Выбрать главу

Все то же: максимальное «развертывание» естественных интонаций, их нарастание, ритмические повторы…

У народов, мало затронутых цивилизацией, заметнее спаянность музыки с самой сердцевиной психической жизни общества. Музыка обрядна: без нее не выходят на охоту и рыбную ловлю, не собирают плодов, не строят хижин, не идут сражаться, не выходят замуж.

Потому что уверены, что музыка магически действует на все и вся.

Эта вера естественна: музыка действительно помогает — через собственную психику или через психику животных, — но человеку, не знающему физиологии, проще объяснить это умилостивлением таинственных духов.

Песни и танцы слиты (напоминание об исконном единстве жеста и интонации).
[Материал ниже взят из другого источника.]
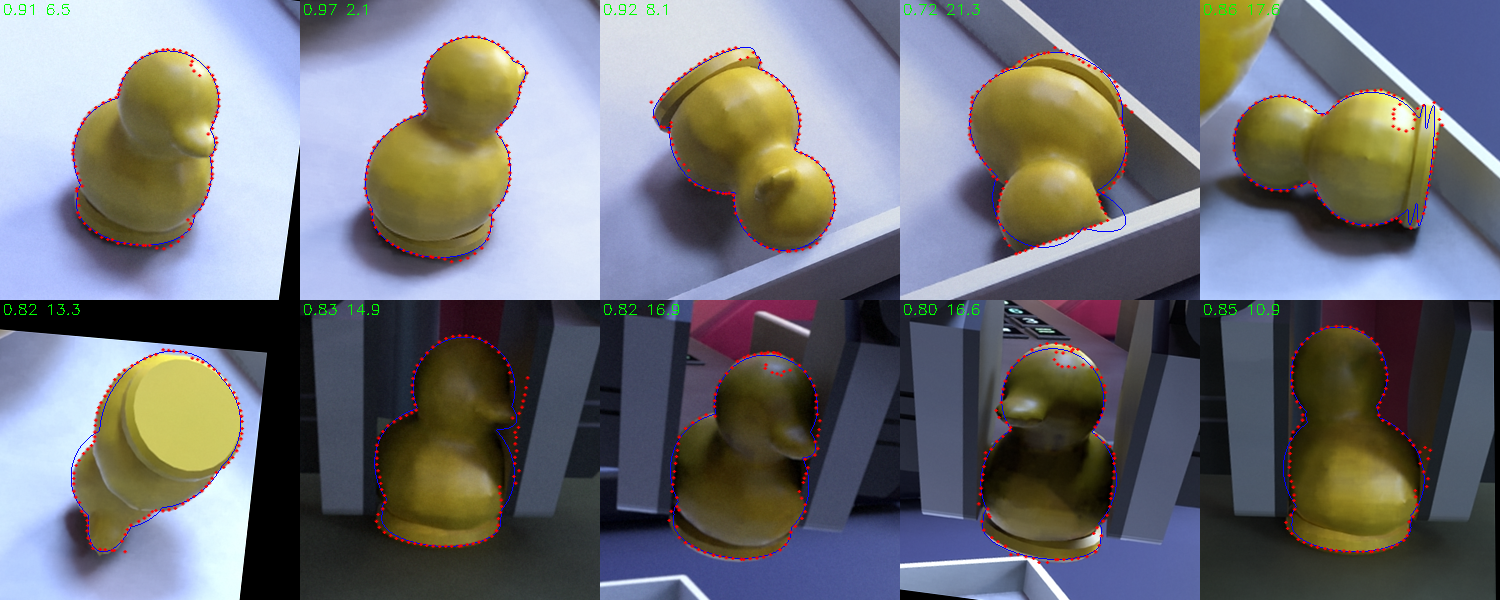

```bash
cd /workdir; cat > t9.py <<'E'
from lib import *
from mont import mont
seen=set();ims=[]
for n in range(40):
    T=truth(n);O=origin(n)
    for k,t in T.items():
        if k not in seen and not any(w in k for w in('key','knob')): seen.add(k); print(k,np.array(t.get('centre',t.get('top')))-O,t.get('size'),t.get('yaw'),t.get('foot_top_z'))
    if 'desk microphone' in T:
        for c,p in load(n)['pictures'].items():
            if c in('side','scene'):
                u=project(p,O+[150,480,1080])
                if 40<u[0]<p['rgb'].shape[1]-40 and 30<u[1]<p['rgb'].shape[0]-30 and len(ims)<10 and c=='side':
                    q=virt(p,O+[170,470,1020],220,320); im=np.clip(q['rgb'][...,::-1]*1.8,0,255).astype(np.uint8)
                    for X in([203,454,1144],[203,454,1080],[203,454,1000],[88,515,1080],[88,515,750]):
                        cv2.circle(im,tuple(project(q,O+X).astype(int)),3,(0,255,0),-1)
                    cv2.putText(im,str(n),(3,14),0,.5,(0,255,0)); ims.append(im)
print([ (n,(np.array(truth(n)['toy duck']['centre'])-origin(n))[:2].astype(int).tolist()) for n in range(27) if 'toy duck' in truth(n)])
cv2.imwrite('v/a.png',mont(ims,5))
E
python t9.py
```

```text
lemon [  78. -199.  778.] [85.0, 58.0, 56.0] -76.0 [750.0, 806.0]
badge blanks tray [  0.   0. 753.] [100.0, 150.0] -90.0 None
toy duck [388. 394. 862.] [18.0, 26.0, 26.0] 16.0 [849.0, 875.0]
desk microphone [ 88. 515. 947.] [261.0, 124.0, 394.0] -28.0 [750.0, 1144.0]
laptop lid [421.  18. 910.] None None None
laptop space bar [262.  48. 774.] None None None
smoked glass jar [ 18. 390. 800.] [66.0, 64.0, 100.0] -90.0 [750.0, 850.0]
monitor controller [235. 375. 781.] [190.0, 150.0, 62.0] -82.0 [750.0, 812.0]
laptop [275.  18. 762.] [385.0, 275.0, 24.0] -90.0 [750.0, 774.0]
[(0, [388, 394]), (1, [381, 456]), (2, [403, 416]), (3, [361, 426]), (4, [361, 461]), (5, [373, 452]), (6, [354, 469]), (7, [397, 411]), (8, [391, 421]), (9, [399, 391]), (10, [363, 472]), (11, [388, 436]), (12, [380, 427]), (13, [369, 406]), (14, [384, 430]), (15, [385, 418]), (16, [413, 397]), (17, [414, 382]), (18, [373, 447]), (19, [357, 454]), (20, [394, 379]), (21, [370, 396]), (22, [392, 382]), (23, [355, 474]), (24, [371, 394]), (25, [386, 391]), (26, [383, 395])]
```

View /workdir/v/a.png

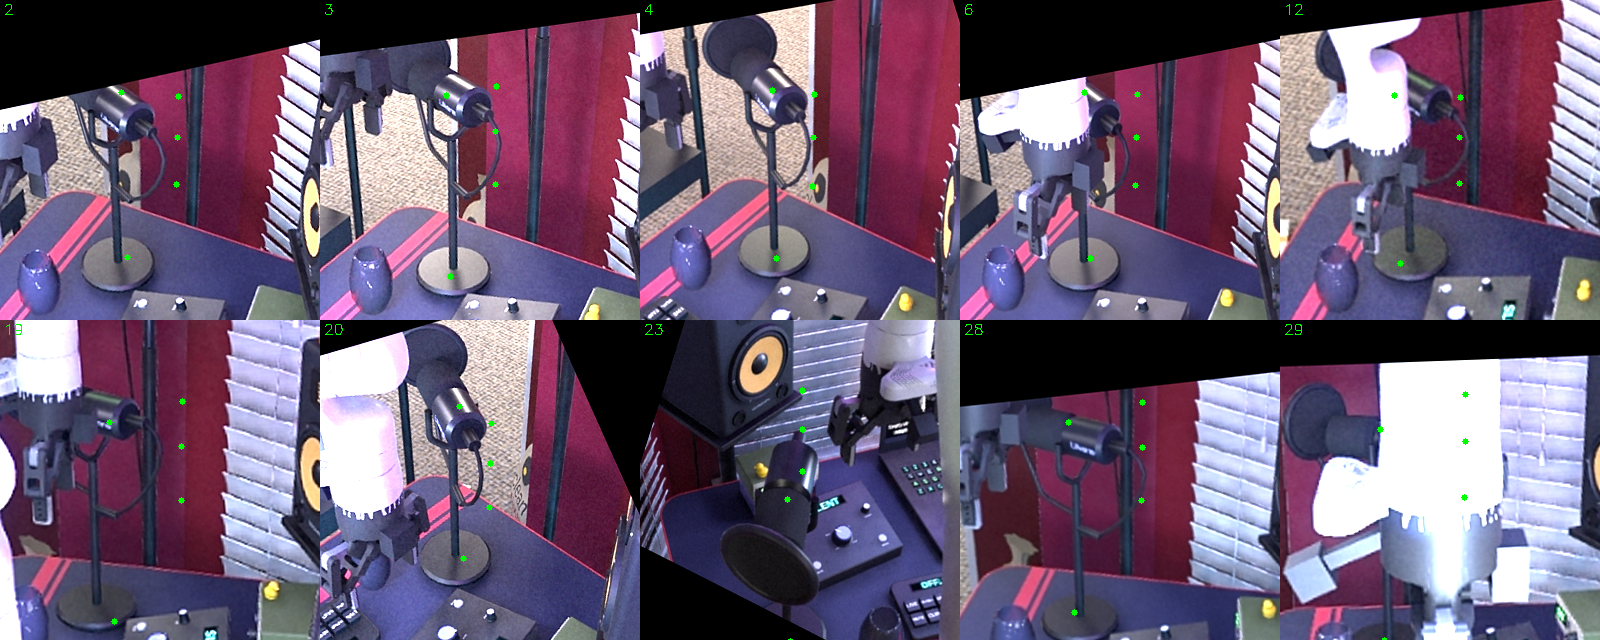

Мелодии монотонны, преобладает ритм. Музыкальные инструменты преимущественно ударные. Многократные, гипнотизирующие повторы. Импровизации, постоянные импровизации…

Народов, у которых нет своей музыки, не существует.

Зато есть племена в Африке, в Австралии, где сочиняет музыку буквально каждый, за делом и между делом, и не сочинять музыку просто неприлично. Музыка здесь — настоящая психическая среда, способ общения, почти равноправный с речью; она — ни с чем не сравнимое средство всеобщего взаимовнушения и самовнушения.

Бескорыстная музыкальность

— Да брось, — говорил мне недавно одни из друзей, — что общего между Бахом и биологией? Ведь это же целая пропасть, тут уже что-то совсем другое… Здесь свои законы, свой человеческий, даже надчеловеческий мир. Неужели Баха ты хочешь свести к этим биологическим звукам?

В этом споре я ощутил опасность прямолинейного упрощения мысли, как со своей стороны, так и со стороны оппонента. Мне пришлось убеждать товарища, что я не хотел сводить Баха к биологическим звукам, но, кажется, до конца убедить его так и не удалось. (Я вспомнил, что существует нехорошее слово: «биологизатор». В этом пороке обвиняют людей, которые, по мнению дающих оценки, переувеличивают в человеческом поведении фактор биологический и недооценивают социальный. Очень за это ругают.)

В конце концов, чтобы убедиться, что музыка Баха не сводима к биологическим звукам, достаточно послушать ее. Но я готов спорить, что музыка Баха в той же мере выводима из биологических звуков, в какой современное человечество, с его культурой и техникой, выводимо из некогда блуждавшего по земле стада предлюдей, еще нетвердо стоявших на двух ногах.

Вот как, согласно Брему, обстоят дела с музыкальностью у нашей ближайшей родни (не путать с предками):

«…рано утром, а также на вечерней заре слышится быстрый, прерывистый крик шимпанзе, который сравнивают иногда с рычанием ревунов. Как и у последних, крики начинает старый самец, а остальные подхватывают; сначала звуки все усиливаются, потом медленно сходят на нет. Рядом с этими „музыкальными наклонностями“ надо отметить удивительную привычку шимпанзе собираться в большие стада и предаваться игре, которую сравнивают с танцами. Эта игра состоит в разных движениях, хлопаньи в ладони, стуке кулаками или палками о деревья».

Зачем нужна нашим двоюродным братьям такая музыка, или, как говорят математики, что они хотят этим доказать?

Да ничего. Просто так.

Ведь это не птицы, которые под видом пения ругаются между собой, а танцуя обольщают друг друга. Мозгорукие могут позволить себе и долю благородной нелепости. Павлов говорил о «бескорыстном любопытстве приматов», о странной гипертрофии ориентировочно-исследовательского рефлекса; в этом их свойстве он видел зачаток человеческого инстинкта познания, движущей силы научного творчества…

…Бескорыстное? Это только на вид. В сущности, это дальновиднейшая стратегия. Это непрерывный и жадный сбор информации, которая на что-нибудь да сгодится.

Неутолимое влечение к новизне резко выделяет приматов среди других зверей — как правило, осторожных консерваторов. Из-за него-то у обезьян столько крупных и мелких неприятностей, столько смешных несообразностей в поведении и так мало красивых, законченных ритуалов. Их психика словно развинчена… Обезьяны — это чудаки в мире животных, чудаки и подозрительные проходимцы. А человек, хоть и платится за небывалую раскованность психики изрядным процентом шизофрении, сумел доказать, что высшая целесообразность есть отсутствие излишней целесообразности. По-другому это называется свободой.